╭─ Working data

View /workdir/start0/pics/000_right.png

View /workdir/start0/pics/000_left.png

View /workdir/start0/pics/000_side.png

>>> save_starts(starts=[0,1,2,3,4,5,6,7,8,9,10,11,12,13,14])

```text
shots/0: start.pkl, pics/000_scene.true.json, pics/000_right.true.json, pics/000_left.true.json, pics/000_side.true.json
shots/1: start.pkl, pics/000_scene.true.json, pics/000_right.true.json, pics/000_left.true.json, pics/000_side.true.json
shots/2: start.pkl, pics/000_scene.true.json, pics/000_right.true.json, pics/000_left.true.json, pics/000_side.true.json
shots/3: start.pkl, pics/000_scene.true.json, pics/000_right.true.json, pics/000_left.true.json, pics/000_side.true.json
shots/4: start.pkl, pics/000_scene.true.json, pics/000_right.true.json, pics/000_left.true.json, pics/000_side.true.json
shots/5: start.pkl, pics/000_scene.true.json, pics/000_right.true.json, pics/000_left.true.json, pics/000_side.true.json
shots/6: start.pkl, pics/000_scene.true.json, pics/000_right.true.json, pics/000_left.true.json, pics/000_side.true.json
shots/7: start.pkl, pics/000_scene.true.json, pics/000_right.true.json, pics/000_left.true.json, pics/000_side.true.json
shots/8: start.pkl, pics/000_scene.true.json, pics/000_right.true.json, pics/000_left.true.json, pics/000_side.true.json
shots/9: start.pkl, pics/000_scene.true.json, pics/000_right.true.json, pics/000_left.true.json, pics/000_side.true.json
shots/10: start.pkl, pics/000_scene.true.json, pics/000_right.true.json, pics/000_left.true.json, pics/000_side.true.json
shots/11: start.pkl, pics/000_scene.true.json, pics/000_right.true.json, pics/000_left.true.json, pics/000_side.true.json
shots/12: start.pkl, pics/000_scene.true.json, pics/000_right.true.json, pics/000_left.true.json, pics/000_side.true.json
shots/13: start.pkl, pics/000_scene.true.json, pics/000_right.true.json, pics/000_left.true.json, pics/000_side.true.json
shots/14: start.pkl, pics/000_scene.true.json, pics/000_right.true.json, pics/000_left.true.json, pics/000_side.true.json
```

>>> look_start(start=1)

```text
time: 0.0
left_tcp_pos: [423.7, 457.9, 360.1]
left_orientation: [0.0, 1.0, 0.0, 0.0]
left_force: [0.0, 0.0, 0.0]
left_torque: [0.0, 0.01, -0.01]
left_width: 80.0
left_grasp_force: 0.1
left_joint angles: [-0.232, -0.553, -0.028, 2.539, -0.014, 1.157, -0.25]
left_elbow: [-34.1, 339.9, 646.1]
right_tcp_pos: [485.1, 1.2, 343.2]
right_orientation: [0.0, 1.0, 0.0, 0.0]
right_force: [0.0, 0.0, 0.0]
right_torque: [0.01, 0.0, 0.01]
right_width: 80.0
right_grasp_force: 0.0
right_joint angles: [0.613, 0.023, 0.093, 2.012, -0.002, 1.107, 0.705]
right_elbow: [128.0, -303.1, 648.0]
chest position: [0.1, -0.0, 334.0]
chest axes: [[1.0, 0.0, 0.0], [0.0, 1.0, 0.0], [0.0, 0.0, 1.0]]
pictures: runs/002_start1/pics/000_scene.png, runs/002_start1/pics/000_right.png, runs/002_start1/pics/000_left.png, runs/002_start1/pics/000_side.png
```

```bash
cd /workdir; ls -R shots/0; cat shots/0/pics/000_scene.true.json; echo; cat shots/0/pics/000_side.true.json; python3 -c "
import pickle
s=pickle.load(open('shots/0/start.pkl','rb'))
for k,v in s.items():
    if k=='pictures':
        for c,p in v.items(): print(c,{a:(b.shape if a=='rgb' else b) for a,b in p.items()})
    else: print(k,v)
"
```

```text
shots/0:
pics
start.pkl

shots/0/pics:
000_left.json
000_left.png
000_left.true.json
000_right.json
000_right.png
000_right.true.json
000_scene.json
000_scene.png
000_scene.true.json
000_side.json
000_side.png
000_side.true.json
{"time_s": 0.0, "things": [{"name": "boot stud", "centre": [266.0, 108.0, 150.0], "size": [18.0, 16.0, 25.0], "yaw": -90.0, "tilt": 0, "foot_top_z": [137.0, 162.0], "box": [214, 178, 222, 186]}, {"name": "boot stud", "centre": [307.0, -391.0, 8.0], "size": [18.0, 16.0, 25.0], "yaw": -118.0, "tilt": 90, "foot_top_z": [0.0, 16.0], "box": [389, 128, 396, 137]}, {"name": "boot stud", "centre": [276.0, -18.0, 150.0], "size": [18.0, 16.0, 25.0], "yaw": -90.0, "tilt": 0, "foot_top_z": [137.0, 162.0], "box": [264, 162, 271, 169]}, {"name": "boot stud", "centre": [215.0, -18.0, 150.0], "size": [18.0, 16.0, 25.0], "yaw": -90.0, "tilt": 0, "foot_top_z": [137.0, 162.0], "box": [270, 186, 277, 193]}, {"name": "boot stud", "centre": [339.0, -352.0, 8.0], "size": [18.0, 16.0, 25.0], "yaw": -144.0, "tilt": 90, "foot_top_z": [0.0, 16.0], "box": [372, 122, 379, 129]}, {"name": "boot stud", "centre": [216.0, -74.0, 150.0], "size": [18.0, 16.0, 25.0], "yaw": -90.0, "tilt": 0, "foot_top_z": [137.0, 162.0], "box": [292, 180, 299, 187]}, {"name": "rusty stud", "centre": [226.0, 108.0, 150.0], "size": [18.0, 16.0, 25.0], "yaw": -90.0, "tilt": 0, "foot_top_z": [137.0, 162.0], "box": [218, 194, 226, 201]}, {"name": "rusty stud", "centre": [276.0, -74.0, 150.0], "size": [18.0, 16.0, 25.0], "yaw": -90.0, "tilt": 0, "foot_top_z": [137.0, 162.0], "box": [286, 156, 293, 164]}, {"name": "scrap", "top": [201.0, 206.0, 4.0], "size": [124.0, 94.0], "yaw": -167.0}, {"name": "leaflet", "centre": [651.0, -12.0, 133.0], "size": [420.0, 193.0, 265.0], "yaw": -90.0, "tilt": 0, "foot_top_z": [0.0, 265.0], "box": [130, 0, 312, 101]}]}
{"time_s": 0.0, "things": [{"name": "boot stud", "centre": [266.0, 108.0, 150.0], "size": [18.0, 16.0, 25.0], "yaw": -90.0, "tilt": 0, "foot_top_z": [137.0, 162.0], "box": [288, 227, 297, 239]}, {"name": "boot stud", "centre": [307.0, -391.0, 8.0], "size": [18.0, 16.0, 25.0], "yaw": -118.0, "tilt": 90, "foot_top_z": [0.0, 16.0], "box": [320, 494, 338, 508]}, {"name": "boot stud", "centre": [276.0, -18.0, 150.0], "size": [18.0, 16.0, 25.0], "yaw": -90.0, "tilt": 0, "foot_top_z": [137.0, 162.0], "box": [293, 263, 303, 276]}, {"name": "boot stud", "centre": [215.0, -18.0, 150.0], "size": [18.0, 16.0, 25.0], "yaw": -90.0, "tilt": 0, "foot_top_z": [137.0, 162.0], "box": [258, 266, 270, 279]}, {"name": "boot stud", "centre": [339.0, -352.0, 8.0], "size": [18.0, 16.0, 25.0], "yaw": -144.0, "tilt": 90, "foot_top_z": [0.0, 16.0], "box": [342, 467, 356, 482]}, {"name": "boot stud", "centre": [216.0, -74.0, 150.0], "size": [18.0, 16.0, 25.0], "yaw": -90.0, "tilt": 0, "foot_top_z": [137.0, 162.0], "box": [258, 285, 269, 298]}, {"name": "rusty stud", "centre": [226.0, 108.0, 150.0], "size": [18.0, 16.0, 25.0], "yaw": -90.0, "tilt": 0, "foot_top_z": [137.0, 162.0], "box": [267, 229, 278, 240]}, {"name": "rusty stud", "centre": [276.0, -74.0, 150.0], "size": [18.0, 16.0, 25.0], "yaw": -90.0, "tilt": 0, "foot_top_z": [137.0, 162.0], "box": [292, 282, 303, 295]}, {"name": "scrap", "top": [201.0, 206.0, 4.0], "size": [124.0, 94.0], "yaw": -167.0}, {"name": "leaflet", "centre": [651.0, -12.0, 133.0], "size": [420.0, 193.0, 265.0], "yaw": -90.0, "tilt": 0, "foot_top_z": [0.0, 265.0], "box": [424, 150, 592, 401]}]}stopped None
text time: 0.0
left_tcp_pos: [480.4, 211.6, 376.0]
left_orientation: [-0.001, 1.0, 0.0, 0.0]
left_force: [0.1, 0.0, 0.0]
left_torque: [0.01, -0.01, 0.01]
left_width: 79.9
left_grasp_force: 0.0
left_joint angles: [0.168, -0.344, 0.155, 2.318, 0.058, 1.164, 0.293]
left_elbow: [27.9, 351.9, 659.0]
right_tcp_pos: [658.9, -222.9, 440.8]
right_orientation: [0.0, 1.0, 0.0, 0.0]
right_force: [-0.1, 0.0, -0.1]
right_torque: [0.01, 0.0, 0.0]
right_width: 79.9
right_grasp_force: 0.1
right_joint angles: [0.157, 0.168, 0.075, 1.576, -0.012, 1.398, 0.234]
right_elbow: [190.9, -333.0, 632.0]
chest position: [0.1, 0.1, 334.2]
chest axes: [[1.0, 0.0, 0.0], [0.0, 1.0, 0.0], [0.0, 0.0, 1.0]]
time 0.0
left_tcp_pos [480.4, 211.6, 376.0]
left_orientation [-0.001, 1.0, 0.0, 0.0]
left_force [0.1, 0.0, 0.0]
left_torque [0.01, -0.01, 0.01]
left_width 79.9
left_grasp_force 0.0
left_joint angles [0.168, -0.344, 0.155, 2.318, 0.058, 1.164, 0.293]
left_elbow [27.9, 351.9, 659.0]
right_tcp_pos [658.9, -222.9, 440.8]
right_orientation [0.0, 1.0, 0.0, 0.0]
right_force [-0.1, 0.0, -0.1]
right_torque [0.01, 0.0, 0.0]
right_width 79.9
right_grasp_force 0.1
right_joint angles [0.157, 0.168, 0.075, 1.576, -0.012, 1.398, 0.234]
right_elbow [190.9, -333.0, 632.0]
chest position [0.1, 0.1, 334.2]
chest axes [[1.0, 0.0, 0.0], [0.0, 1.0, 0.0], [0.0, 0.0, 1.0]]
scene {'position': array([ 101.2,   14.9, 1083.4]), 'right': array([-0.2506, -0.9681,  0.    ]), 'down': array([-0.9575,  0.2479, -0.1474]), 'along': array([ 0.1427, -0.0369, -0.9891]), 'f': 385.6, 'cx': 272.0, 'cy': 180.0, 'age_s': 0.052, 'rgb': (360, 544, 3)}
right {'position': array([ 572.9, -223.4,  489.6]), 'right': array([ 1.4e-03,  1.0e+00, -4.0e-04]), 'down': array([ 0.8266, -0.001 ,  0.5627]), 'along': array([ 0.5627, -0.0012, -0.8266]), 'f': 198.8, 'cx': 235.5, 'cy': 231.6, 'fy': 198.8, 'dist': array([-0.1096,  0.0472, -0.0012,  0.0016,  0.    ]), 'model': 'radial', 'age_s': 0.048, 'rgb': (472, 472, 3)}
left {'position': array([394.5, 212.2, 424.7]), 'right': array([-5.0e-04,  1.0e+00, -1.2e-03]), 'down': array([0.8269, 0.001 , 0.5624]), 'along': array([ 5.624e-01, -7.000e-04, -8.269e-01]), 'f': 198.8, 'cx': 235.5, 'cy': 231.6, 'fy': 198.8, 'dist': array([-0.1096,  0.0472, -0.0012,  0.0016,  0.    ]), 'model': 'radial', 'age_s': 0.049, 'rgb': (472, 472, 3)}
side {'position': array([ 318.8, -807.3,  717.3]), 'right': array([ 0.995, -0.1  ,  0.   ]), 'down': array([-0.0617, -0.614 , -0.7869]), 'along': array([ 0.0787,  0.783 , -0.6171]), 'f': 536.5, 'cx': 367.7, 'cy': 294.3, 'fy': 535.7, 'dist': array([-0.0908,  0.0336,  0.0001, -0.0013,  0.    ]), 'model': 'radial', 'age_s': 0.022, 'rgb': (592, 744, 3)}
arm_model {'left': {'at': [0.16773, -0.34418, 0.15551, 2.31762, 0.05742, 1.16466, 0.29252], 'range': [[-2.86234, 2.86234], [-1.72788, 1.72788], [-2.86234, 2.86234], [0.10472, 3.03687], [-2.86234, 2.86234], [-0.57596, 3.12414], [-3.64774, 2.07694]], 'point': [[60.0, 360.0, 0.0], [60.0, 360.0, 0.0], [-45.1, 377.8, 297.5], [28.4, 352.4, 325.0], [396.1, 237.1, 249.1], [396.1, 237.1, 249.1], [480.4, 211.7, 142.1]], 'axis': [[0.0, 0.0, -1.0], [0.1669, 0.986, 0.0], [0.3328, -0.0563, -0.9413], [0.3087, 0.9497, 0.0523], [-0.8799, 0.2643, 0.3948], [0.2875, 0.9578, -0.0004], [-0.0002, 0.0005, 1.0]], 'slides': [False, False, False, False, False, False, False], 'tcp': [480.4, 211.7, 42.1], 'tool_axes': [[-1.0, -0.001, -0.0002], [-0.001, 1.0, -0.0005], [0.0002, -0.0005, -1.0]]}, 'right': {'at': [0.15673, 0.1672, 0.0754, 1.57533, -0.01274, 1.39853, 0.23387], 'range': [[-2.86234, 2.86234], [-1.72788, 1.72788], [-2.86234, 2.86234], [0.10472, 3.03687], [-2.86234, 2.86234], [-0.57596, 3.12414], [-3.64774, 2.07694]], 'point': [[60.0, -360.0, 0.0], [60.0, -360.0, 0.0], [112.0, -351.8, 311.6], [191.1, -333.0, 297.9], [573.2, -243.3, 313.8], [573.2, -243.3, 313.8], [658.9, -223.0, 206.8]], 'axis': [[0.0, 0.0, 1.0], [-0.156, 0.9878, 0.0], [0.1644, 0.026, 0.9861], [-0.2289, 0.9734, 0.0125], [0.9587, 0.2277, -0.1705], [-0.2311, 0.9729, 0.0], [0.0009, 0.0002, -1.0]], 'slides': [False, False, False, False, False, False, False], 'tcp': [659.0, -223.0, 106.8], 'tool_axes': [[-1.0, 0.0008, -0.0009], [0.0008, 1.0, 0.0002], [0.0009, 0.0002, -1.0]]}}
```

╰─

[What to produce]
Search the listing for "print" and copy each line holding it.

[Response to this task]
        for c,p in v.items(): print(c,{a:(b.shape if a=='rgb' else b) for a,b in p.items()})
    else: print(k,v)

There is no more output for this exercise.